About base metals
Editorial · sourcedWhat are base metals?
"Base metals" is the historical term for the six common industrial non-ferrous metals that trade as the core contract set on the London Metal Exchange (LME): copper, aluminium, nickel, zinc, lead and tin. The term distinguishes them from "precious metals" (gold, silver, PGMs) — base metals oxidise or corrode in air and water, whereas precious metals are chemically inert and historically used as money. Today the term is purely a market category: all six base metals have continuous regulated futures markets dating back at least to 1877 (LME copper) and represent the highest-volume industrial metal contracts in the world.

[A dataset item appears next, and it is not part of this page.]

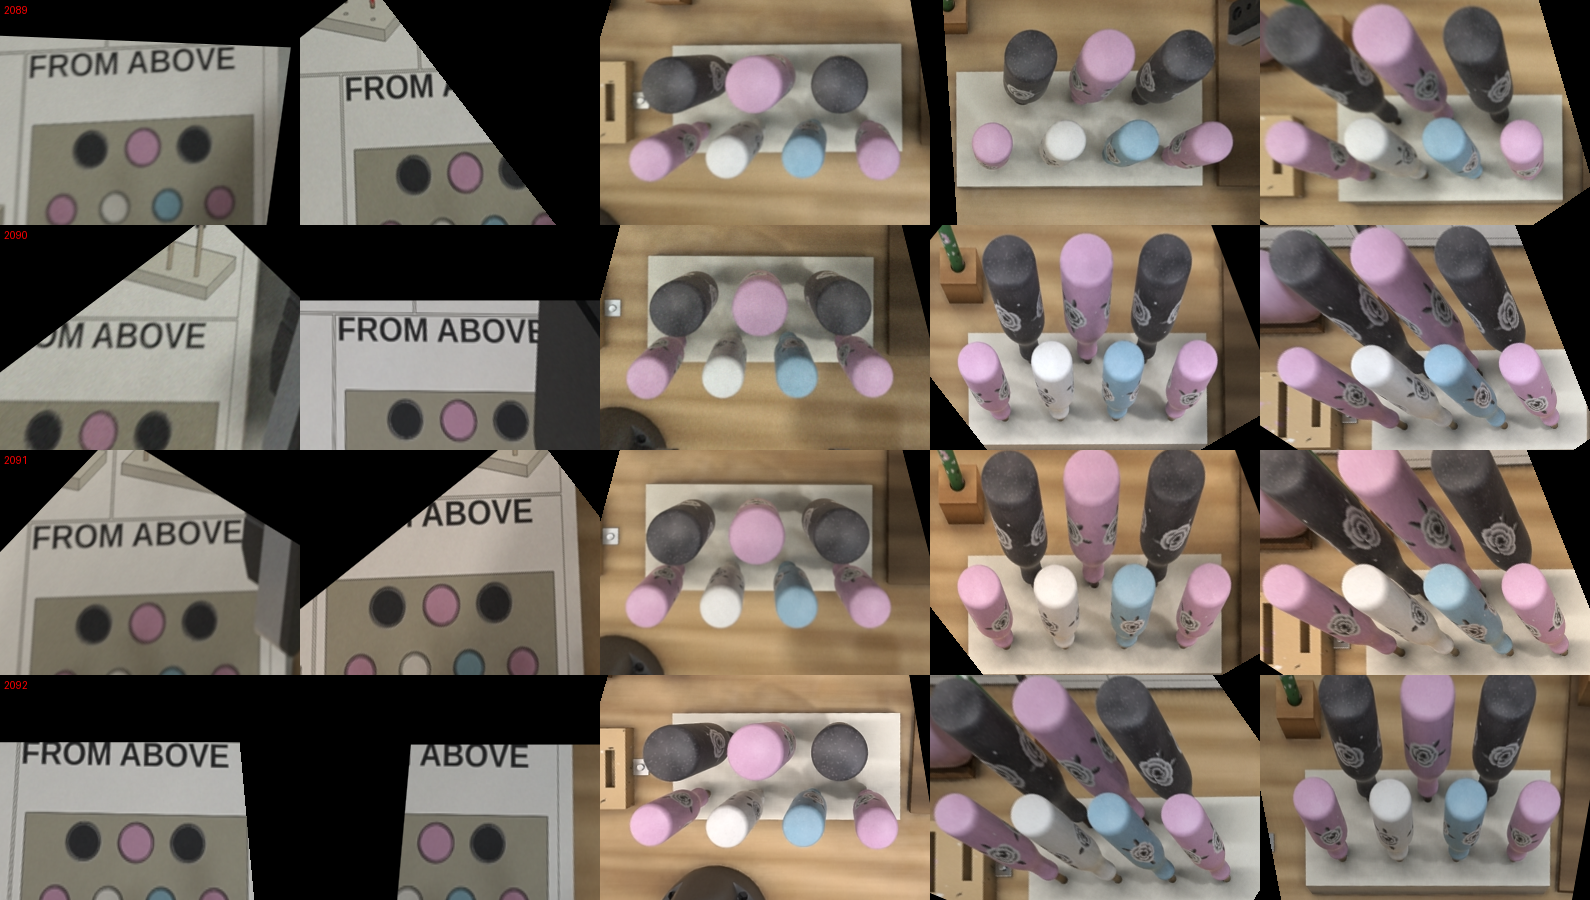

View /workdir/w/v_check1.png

How base metals are priced
All six base metals have a daily official settlement published by the LME at the end of the second ring session in London (T+1 publication; see lme.com directly for the official figures), plus parallel front-month futures on the Shanghai Futures Exchange (SHFE) for Asian-hours settlement. Copper additionally trades on CME COMEX (ticker HG). The LME settlement is the contractual reference for the global physical trade — physical premia (e.g. Rotterdam in-warehouse, Yangshan import) are quoted as differentials to the LME price by Fastmarkets, Argus and S&P Global Platts.
Where base metals come from
Mine output by metal is published annually by USGS in the Mineral Commodity Summaries 2026. The base-metal complex is geographically concentrated but not monopolised: Chile leads copper, Indonesia and the Philippines lead nickel, China leads aluminium (via bauxite refining), Australia and Peru lead zinc and lead, China and Indonesia lead tin. Unlike critical-mineral chains, no single country controls more than ~30% of global mine output for any individual base metal. See the individual metal pages below for country-level breakdowns.
Who produces base metals
The base-metal mining industry is dominated by a small set of diversified majors that operate across multiple metals: BHP, Rio Tinto, Glencore, Anglo American, Codelco (Chile, world's #1 copper producer), Freeport-McMoRan, Vale, Norilsk Nickel, and the major Chinese state-owned smelters (Chalco for aluminium, Jiangxi Copper).
What base metals are used for
Base metals are the structural backbone of the industrial economy:
- Copper — electrical wiring, motors, building wire, electronics (electrification of the energy system runs on Cu).
- Aluminium — transport (cars, aircraft), packaging (beverage cans), construction (window frames, façades), power transmission.
- Nickel — stainless steel (≈70% of demand), battery cathodes (NMC/NCA), superalloys.
- Zinc — galvanising of steel (corrosion protection), die-cast alloys, brass.
- Lead — lead-acid batteries (auto + industrial UPS); 85% of demand is recycled secondary supply.
- Tin — solder (electronics PCB assembly), tinplate (food packaging), chemical catalysts.
Key facts about base metals supply
- Copper, nickel and aluminium are on the USGS 2025 Critical Minerals list; tin is on the EU 2023 CRM list.
- Recycling intensity varies enormously: lead ~85% recycled, copper ~35%, tin ~25%, nickel ~25%, zinc ~30%, aluminium ~30% (secondary share of total supply).
- The LME-listed base metals are the historical reference for "metals" as an asset class — index providers (Bloomberg, S&P GSCI, Dow Jones) weight them as the industrial-metals component of broad commodity indices.